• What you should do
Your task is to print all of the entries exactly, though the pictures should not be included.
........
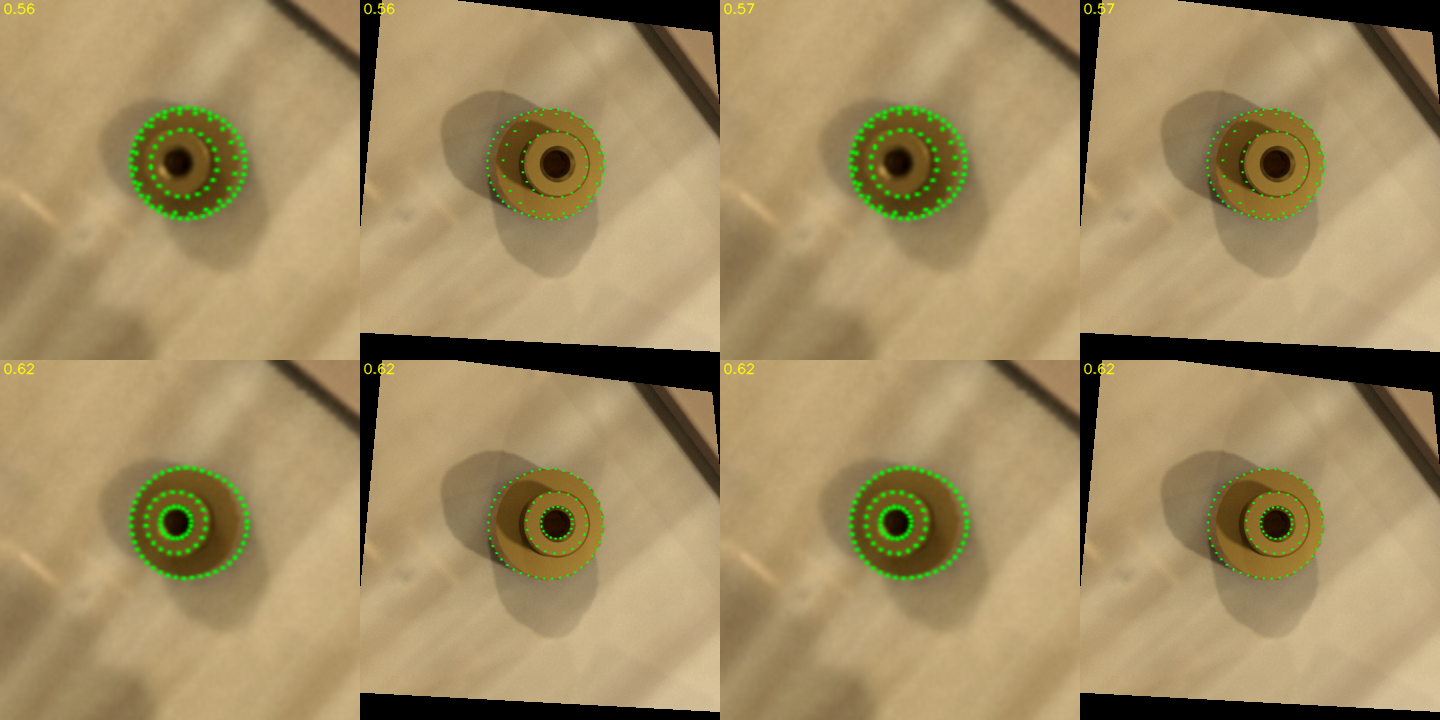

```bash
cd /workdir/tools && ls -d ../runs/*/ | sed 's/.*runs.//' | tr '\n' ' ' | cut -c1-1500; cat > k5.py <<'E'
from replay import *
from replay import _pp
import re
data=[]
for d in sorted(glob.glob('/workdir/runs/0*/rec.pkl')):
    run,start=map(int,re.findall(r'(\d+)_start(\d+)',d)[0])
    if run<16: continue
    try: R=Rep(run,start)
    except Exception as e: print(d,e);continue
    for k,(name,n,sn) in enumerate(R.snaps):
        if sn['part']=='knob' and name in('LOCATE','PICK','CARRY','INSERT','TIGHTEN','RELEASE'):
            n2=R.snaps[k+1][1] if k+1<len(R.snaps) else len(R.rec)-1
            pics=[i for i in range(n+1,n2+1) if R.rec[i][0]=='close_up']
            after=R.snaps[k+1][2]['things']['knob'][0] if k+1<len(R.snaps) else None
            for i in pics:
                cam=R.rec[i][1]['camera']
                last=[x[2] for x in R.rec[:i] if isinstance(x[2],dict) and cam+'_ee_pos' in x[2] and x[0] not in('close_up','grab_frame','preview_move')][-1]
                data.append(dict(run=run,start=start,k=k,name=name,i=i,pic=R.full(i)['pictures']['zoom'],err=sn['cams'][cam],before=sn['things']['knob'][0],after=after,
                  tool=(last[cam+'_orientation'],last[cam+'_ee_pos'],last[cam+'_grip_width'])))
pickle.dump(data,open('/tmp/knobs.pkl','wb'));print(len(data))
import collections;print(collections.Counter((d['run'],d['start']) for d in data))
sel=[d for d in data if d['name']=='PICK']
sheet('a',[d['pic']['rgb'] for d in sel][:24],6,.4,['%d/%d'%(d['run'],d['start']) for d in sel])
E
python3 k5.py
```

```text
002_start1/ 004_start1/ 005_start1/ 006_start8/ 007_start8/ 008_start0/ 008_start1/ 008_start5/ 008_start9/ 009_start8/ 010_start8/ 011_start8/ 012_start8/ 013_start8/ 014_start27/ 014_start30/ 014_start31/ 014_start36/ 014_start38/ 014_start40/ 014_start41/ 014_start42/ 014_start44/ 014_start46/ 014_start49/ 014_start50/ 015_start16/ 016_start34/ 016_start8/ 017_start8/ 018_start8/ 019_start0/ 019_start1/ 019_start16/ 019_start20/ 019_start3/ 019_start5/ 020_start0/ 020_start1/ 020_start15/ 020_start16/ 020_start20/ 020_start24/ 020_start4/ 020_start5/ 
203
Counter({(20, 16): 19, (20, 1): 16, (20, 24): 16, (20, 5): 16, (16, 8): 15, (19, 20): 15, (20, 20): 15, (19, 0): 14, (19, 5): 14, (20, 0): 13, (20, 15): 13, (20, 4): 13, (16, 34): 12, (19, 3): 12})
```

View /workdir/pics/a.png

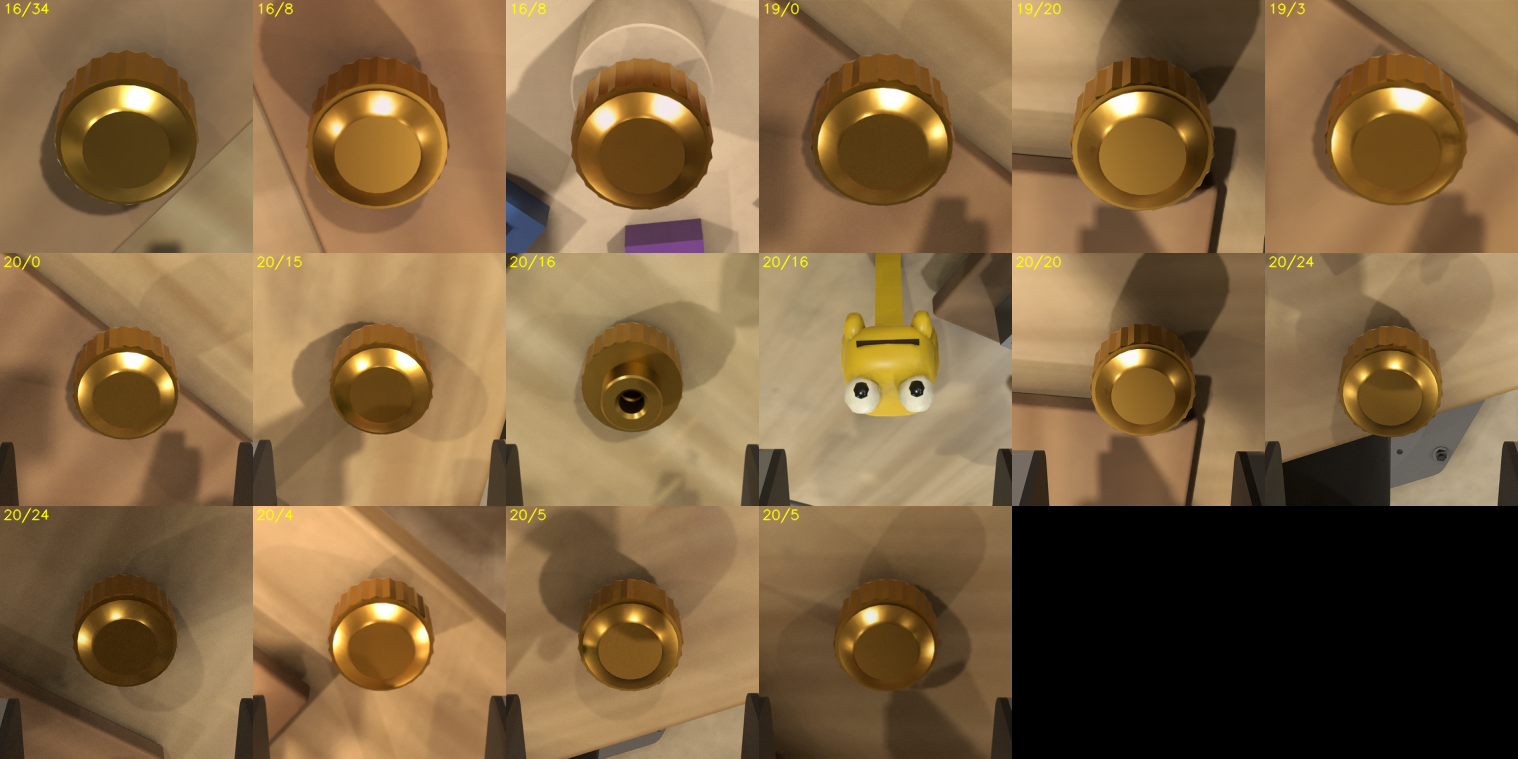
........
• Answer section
```bash
cd /workdir/tools && ls -d ../runs/*/ | sed 's/.*runs.//' | tr '\n' ' ' | cut -c1-1500; cat > k5.py <<'E'
from replay import *
from replay import _pp
import re
data=[]
for d in sorted(glob.glob('/workdir/runs/0*/rec.pkl')):
    run,start=map(int,re.findall(r'(\d+)_start(\d+)',d)[0])
    if run<16: continue
    try: R=Rep(run,start)
    except Exception as e: print(d,e);continue
    for k,(name,n,sn) in enumerate(R.snaps):
        if sn['part']=='knob' and name in('LOCATE','PICK','CARRY','INSERT','TIGHTEN','RELEASE'):
            n2=R.snaps[k+1][1] if k+1<len(R.snaps) else len(R.rec)-1
            pics=[i for i in range(n+1,n2+1) if R.rec[i][0]=='close_up']
            after=R.snaps[k+1][2]['things']['knob'][0] if k+1<len(R.snaps) else None
            for i in pics:
                cam=R.rec[i][1]['camera']
                last=[x[2] for x in R.rec[:i] if isinstance(x[2],dict) and cam+'_ee_pos' in x[2] and x[0] not in('close_up','grab_frame','preview_move')][-1]
                data.append(dict(run=run,start=start,k=k,name=name,i=i,pic=R.full(i)['pictures']['zoom'],err=sn['cams'][cam],before=sn['things']['knob'][0],after=after,
                  tool=(last[cam+'_orientation'],last[cam+'_ee_pos'],last[cam+'_grip_width'])))
pickle.dump(data,open('/tmp/knobs.pkl','wb'));print(len(data))
import collections;print(collections.Counter((d['run'],d['start']) for d in data))
sel=[d for d in data if d['name']=='PICK']
sheet('a',[d['pic']['rgb'] for d in sel][:24],6,.4,['%d/%d'%(d['run'],d['start']) for d in sel])
E
python3 k5.py
```

```text
002_start1/ 004_start1/ 005_start1/ 006_start8/ 007_start8/ 008_start0/ 008_start1/ 008_start5/ 008_start9/ 009_start8/ 010_start8/ 011_start8/ 012_start8/ 013_start8/ 014_start27/ 014_start30/ 014_start31/ 014_start36/ 014_start38/ 014_start40/ 014_start41/ 014_start42/ 014_start44/ 014_start46/ 014_start49/ 014_start50/ 015_start16/ 016_start34/ 016_start8/ 017_start8/ 018_start8/ 019_start0/ 019_start1/ 019_start16/ 019_start20/ 019_start3/ 019_start5/ 020_start0/ 020_start1/ 020_start15/ 020_start16/ 020_start20/ 020_start24/ 020_start4/ 020_start5/ 
203
Counter({(20, 16): 19, (20, 1): 16, (20, 24): 16, (20, 5): 16, (16, 8): 15, (19, 20): 15, (20, 20): 15, (19, 0): 14, (19, 5): 14, (20, 0): 13, (20, 15): 13, (20, 4): 13, (16, 34): 12, (19, 3): 12})
```

View /workdir/pics/a.png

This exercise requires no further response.